Efficiently Listing Combinatorial Patterns in Graphs

The main contribution of this work is the presentation of optimal algorithms for four different problems of listing patterns in graphs. These algorithms are framed within the same generic approach, based in a recursive partition of the search space that divides the problem into subproblems. The key to an efficient implementation of this approach is to avoid recursing into subproblems that do not list any patterns. With this goal in sight, a dynamic data structure, called the certificate, is introduced and maintained throughout the recursion. Moreover, properties of the recursion tree and lower bounds on the number of patterns are used to amortize the cost of the algorithm on the size of the output. The first problem introduced is the listing of all k-subtrees: trees of fixed size k that are subgraphs of an undirected input graph.
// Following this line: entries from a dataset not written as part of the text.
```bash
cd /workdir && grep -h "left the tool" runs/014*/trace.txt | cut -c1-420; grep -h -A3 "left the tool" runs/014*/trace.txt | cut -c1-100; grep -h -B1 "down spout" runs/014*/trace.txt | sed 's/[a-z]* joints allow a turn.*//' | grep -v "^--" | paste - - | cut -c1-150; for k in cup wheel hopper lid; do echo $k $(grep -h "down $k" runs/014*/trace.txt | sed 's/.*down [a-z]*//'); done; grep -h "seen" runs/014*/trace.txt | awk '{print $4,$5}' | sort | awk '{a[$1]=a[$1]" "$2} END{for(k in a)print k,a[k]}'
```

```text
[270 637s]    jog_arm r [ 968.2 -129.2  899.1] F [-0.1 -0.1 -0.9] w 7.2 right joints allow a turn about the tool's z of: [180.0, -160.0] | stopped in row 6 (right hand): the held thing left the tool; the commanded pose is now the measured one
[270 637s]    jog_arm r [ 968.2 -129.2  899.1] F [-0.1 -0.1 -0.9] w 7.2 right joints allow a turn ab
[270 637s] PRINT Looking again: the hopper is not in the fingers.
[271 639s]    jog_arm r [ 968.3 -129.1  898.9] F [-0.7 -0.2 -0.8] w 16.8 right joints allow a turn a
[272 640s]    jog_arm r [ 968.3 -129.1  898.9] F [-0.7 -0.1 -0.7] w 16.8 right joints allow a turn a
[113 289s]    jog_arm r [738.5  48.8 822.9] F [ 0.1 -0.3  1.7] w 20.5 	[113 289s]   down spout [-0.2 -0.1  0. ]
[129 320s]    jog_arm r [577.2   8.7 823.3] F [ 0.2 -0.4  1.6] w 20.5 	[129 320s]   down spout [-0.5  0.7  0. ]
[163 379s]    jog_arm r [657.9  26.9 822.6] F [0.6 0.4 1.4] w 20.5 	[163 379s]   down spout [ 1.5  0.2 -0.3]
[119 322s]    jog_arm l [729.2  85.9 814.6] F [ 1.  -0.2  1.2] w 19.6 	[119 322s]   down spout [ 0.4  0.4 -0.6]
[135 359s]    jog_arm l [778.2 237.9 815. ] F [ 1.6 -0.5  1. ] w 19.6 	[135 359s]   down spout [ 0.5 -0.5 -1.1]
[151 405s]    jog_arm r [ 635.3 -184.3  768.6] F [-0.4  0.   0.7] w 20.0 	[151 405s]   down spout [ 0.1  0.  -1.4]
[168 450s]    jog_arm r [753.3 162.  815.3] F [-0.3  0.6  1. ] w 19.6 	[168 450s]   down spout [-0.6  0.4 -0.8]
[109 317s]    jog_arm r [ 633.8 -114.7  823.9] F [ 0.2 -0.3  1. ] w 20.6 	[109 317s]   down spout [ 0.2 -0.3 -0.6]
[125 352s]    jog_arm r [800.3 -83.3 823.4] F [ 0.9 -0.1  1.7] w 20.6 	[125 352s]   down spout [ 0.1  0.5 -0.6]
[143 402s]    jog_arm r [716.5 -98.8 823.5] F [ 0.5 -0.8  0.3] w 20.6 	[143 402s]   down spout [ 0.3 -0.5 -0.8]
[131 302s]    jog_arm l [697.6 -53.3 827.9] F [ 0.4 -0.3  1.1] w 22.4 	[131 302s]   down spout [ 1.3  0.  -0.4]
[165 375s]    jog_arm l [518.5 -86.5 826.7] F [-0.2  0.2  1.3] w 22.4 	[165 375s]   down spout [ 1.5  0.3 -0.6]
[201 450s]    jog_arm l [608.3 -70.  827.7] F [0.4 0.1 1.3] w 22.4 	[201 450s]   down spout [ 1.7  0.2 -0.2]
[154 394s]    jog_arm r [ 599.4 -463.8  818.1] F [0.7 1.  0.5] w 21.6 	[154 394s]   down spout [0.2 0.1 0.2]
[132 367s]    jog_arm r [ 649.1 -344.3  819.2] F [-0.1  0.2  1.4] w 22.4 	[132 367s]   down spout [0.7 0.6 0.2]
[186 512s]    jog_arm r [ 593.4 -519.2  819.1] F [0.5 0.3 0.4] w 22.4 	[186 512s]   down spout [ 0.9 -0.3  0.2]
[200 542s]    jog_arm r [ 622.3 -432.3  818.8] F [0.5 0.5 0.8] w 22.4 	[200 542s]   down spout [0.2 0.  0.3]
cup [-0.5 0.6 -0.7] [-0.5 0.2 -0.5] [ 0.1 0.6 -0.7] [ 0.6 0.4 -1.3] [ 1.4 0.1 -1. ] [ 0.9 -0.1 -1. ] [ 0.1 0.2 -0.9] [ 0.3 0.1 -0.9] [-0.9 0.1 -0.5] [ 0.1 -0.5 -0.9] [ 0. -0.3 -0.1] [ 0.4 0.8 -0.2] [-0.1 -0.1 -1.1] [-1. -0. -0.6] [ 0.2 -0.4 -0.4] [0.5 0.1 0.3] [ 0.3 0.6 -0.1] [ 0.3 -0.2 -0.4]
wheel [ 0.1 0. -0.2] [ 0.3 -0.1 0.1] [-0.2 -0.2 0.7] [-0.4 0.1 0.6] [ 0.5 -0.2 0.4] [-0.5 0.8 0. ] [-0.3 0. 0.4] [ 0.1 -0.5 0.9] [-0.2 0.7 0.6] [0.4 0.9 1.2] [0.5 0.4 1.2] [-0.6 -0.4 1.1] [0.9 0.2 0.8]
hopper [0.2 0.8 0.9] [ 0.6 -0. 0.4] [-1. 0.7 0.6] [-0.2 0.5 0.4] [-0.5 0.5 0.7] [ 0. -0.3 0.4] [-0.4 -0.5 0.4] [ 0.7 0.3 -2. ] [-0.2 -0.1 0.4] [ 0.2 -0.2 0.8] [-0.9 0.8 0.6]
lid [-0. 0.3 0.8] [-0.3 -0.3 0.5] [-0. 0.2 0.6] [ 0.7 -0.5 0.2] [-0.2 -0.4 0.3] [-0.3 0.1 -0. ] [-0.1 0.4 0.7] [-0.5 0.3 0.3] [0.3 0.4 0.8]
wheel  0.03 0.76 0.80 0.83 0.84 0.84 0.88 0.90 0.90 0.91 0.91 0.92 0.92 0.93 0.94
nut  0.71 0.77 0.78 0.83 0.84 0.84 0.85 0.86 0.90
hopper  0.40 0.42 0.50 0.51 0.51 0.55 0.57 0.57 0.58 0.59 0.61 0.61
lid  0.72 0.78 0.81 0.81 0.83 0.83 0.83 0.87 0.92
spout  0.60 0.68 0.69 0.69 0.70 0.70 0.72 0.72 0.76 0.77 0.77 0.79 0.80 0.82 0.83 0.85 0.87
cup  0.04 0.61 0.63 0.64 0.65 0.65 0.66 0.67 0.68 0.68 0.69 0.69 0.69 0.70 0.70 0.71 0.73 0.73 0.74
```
The solution is presented incrementally to illustrate the generic approach until an optimal output-sensitive algorithm is reached. This algorithm is optimal in the sense that it takes time proportional to the time necessarily required to read the input and write the output. The second problem is that of listing k-subgraphs: connected induced subgraphs of size k in an undirected input graph. An optimal algorithm is presented, taking time proportional to the size of the input graph plus the edges in the k-subgraphs. The third and fourth problems are the listing of cycles and listing of paths between two vertices in an undirected input graph. An optimality-preserving reduction from listing cycles to listing paths is presented. Both problems are solved optimally, in time proportional to the size of the input plus the size of the output. The algorithms presented improve previously known solutions and achieve optimal time bounds.